Sophia Lillis and Paul Bettany in Uncle Frank (Brownie Harris/Amazon Studios)

I’m glad to have watched Uncle Frank with no preconceived notions, since a casual glance at its Rotten Tomatoes page will reveal that it is receiving a mixed response. A review from IndieWire refers to it as “thin gruel,” another from RogerEbert.com cites frustrations with a “shallow script,” and The Hollywood Reporter describes it as a “shabbily constructed” film that is “thirsty for audience love.”

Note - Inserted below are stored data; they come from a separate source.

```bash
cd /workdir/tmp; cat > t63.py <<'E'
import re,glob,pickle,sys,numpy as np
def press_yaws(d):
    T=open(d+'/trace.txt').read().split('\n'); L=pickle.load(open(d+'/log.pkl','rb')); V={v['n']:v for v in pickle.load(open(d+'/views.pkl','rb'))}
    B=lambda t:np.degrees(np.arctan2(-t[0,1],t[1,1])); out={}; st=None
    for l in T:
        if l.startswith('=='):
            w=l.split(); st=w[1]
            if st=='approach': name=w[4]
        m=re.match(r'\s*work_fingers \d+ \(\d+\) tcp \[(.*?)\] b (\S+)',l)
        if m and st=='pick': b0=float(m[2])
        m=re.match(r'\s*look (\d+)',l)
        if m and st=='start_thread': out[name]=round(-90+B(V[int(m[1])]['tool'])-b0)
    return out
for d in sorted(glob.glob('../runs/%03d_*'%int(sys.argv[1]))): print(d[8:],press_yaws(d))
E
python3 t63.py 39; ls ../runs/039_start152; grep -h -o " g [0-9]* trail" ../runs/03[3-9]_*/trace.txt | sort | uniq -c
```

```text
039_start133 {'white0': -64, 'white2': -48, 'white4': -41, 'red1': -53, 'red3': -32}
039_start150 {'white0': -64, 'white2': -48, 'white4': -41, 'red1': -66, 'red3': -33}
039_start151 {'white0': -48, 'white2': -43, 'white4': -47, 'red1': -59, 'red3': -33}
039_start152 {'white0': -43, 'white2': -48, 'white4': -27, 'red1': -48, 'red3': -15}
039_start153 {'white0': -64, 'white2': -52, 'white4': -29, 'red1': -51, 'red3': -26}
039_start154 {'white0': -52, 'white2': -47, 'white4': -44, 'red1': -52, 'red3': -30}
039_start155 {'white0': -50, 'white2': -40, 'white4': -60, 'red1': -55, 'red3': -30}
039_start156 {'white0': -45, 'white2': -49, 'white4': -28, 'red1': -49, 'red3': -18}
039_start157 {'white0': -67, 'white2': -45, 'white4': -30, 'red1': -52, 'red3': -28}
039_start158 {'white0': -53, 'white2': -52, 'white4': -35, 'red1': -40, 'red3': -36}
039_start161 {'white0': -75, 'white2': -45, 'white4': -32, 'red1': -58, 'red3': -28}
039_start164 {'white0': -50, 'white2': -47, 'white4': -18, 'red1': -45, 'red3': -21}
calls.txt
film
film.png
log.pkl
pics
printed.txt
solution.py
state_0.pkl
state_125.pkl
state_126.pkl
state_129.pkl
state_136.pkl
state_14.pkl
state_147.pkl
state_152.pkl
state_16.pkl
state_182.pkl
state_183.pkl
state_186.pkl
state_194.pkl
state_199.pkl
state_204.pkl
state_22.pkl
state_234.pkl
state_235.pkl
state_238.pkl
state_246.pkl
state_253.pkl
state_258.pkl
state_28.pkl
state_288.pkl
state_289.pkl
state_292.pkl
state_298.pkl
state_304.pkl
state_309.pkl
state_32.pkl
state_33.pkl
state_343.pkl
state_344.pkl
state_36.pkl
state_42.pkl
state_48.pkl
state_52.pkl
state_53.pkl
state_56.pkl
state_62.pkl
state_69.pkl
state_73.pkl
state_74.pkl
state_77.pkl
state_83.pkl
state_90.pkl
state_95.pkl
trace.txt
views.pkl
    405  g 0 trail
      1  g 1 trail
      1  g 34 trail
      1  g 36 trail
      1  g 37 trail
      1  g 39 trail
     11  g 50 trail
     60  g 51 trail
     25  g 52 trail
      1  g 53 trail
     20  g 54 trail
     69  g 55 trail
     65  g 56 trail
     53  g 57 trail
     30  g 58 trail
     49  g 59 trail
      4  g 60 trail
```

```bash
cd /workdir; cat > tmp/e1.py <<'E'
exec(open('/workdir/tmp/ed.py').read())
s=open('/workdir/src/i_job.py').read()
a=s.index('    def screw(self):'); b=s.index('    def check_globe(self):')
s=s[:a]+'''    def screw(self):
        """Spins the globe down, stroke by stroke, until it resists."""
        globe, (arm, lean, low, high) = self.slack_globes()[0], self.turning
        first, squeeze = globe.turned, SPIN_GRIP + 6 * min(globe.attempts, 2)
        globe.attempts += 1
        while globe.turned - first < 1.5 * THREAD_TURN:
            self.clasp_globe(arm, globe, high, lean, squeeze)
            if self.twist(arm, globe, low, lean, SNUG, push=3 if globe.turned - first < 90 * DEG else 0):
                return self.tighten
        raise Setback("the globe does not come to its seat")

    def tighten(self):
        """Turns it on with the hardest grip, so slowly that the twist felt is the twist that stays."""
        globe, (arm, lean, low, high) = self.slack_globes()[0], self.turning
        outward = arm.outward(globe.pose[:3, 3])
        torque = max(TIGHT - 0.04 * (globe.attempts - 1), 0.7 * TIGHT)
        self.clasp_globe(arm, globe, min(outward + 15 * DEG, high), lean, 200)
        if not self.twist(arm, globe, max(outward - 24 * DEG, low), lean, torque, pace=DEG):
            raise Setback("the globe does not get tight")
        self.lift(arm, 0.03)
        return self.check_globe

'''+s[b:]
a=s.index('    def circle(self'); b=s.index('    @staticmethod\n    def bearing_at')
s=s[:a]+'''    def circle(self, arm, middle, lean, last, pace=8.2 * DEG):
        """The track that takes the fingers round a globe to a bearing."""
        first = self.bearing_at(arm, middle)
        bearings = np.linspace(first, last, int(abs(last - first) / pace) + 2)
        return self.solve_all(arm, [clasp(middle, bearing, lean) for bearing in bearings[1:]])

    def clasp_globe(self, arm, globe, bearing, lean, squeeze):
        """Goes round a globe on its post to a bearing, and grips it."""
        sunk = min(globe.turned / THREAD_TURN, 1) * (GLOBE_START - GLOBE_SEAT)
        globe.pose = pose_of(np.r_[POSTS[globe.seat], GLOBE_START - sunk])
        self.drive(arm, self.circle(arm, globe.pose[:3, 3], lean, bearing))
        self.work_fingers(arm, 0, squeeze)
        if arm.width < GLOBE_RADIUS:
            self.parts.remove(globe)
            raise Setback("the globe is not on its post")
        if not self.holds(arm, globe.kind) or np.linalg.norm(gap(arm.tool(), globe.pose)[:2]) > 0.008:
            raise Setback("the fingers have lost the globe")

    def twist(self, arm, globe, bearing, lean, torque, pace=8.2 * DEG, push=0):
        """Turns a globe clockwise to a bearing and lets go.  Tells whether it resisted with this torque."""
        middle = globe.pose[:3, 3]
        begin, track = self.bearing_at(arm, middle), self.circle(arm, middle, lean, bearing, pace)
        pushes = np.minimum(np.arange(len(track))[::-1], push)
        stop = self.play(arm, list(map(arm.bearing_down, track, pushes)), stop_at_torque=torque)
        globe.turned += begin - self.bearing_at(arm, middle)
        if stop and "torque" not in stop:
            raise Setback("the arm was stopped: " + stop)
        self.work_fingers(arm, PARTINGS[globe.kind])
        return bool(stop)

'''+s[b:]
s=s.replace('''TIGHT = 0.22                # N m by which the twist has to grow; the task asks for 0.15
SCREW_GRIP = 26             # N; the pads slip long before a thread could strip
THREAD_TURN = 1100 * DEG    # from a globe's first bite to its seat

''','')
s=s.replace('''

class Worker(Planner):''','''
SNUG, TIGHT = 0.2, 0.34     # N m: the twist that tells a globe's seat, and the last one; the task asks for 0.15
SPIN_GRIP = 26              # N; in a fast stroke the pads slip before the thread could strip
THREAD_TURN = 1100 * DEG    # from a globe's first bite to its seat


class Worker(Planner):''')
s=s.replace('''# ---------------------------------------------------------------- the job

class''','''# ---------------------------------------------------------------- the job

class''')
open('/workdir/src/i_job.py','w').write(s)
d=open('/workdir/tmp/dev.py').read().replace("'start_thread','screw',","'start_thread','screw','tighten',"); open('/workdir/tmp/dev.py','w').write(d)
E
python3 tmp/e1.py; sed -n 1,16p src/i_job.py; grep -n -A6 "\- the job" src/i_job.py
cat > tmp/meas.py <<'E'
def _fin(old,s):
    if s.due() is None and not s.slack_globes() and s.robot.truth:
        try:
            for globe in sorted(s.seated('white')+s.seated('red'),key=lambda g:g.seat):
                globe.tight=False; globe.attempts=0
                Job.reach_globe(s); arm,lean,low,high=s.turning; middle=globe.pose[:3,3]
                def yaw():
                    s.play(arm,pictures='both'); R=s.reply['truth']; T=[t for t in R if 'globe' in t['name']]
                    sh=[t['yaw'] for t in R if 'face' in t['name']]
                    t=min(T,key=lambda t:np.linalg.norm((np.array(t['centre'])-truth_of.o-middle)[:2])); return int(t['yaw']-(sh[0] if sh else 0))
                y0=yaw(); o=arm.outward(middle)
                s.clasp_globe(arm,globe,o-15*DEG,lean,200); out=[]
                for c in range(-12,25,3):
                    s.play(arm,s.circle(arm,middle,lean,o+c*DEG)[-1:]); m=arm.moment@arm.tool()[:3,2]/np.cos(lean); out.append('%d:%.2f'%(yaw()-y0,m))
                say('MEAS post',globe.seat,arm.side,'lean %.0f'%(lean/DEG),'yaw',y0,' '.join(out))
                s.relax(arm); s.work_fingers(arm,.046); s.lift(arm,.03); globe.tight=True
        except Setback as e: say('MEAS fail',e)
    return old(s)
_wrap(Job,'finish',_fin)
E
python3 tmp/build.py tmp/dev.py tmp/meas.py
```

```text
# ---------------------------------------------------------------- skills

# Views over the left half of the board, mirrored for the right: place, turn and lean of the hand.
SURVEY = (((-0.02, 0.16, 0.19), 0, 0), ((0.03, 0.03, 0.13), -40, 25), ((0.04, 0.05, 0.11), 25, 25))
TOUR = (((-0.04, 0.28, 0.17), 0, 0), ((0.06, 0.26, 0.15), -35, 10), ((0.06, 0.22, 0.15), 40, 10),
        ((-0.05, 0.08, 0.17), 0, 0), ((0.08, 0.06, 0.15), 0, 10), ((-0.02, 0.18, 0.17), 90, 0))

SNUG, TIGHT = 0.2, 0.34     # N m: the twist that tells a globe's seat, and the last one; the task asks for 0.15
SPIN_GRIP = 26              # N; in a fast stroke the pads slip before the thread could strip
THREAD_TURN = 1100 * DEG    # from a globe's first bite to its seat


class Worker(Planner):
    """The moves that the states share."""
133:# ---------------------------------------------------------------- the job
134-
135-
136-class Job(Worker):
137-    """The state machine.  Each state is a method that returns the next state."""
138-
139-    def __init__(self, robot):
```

I won’t argue that this film is either perfect or profoundly original. However, I will say that knowing nothing beforehand, I found its strengths are significant enough to render its flaws less remarkable. Writer/director Alan Ball takes a big risk with an open appeal to the heart, and while he sometimes caves to sentimentality, and viewers can’t pretend that every event is infallibly plausible, he succeeds in creating a moving portrait of a family and two people in particular: Elizabeth Bledsoe (Sophia Lillis) and her Uncle Frank (Paul Bettany). 

The year is 1969, and they are the two oddballs in their large, lively South Carolina family: Betty (as her parents call her), because she is intellectual and thirsty for experience beyond what she has known; and Frank, for reasons that are not immediately clear to her or us. He’s a literature professor at New York University, he rarely comes home, and he is kind to everyone and especially to Betty. He looks her in the eye, gives her Madame Bovary to read, and encourages her to become the person she wants to be, as opposed to the person others have decided for her. Yet he’s also an object of spite for Daddy Mac (Stephen Root), the family patriarch, and spends much of his time at family gatherings alone. 

At Uncle Frank’s encouragement, Elizabeth enrolls at NYU, begins calling herself Beth instead of Betty, and quickly learns more about Frank than she expected to. At a party she’s not supposed to attend, she discovers he’s gay and has lived with his partner, Wally (Peter Macdissi), an immigrant from Saudi Arabia, for 10 years. (Where Frank is restrained and quiet, Wally is eager and effusive.) After Daddy Mac dies abruptly of a heart attack, Beth and Frank head back home, and the film quickly becomes more about Frank’s reckoning with his past than Beth’s coming of age, though she doesn’t recede completely into the background. 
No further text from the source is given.